Chetwynd Bridge (also known as Salter's Bridge) is a three-arch cast-iron bridge in Staffordshire, England. It carries the A513 road over the River Tame between Edingale and Alrewas in Staffordshire, England. It was completed in 1824 and is a Grade II* listed building.

==Design==
The bridge was built in 1824. It has three segmental arches spanning the river, supported by rusticated ashlar pillars. The spandrels (the space between the arch and the bridge deck) have decorative X-shaped latticework. The abutments sweep round to form buttresses; the intermediate piers are in a similar style. The two outside spans are 65 ft wide and the central span is 75 ft. The bridge is oriented roughly north–south and the northernmost span is over dry land.

The bridge was designed by Joseph Potter, a local architect and builder and the county surveyor for Staffordshire. Potter likely learnt to build with cast iron while working under Thomas Telford, including on the Harecastle Tunnel. The bridge was cast by the Coalbrookdale Company in Shropshire, famous for The Iron Bridge (the first substantial cast-iron bridge in the world). The same company cast High Bridge over the River Trent in nearby Mavesyn Ridware, also to Potter's design.

==History==
The bridge is believed to be the largest surviving pre-1830 cast-iron bridge in England and the second-largest in the world.

The bridge is a Grade II* listed building, first listed in 1953, a status which provides legal protection from demolition or unauthorised modification. A condition survey in 1979 revealed significant corrosion and fracturing of the metalwork; repairs were completed in 1983. After a deterioration in the condition of the ironwork was noticed, the bridge was added to the Heritage at Risk Register in 2022. Amey and Staffordshire County Council (the owner of the bridge) carried out restoration work over a period of eight months, beginning in June 2022, which won several awards from the Chartered Institution of Highways and Transportation. As a result, the bridge was removed from the at-risk register.

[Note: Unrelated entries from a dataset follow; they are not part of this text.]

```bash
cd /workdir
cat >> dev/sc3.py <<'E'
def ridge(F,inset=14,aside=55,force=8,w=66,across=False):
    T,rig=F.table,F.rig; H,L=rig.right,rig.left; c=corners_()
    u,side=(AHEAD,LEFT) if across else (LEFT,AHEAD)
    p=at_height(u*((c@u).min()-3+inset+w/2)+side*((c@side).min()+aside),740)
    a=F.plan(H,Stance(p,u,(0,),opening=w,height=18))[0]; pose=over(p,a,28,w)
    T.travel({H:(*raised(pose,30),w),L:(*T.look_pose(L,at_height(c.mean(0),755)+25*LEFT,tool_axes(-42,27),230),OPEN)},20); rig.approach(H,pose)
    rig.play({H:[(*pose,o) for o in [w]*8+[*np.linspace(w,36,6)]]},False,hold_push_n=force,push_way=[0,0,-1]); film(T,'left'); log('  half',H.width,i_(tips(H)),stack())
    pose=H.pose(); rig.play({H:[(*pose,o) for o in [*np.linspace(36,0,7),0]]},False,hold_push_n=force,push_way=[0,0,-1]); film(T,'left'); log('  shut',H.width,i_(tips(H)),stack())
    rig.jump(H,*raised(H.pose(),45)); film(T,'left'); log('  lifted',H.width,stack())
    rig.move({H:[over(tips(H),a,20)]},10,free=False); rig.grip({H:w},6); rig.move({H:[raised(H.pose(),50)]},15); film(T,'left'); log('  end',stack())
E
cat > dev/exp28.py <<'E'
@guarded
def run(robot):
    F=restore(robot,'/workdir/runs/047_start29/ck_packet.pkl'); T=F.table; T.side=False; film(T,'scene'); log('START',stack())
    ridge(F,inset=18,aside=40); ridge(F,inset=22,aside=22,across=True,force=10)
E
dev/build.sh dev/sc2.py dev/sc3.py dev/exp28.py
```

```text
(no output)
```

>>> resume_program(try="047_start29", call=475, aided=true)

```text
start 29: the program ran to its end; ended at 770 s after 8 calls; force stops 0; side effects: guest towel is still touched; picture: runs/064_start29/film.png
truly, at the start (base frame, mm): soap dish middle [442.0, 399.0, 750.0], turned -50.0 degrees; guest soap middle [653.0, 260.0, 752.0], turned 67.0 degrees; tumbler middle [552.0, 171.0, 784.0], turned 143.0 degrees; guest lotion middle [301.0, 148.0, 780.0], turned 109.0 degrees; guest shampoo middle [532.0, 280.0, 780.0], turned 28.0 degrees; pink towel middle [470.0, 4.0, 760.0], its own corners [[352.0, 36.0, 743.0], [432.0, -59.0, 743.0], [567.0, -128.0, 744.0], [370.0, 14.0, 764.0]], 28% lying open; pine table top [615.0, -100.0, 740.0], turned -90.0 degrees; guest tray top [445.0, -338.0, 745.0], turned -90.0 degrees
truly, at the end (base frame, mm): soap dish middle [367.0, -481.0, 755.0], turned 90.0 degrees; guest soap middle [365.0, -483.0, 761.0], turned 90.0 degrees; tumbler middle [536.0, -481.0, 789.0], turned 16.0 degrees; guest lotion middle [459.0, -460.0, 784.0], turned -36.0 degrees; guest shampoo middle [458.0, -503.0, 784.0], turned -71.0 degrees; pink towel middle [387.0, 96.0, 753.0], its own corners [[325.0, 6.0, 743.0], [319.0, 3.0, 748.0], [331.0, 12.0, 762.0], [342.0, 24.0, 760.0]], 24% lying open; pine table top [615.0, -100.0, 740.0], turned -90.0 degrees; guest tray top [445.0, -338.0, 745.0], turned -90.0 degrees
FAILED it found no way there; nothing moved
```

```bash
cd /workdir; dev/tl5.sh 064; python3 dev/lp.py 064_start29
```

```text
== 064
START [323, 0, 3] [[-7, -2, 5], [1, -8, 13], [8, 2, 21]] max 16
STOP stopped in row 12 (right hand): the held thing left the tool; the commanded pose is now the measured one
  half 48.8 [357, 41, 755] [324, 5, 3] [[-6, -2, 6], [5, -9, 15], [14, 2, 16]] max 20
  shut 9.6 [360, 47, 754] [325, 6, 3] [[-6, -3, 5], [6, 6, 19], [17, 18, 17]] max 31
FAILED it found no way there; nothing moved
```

A weight limit of 18 t was imposed to prevent further deterioration, which was later reduced to 7.5 t. In 2023, barriers were installed to prevent large vehicles from using the bridge after concerns that many heavy vehicles were ignoring signs warning of the restriction. As of 2023, the council planned to build a new bridge and bypass road to divert vehicle traffic and reserve Chetwynd Bridge for pedestrians and cyclists.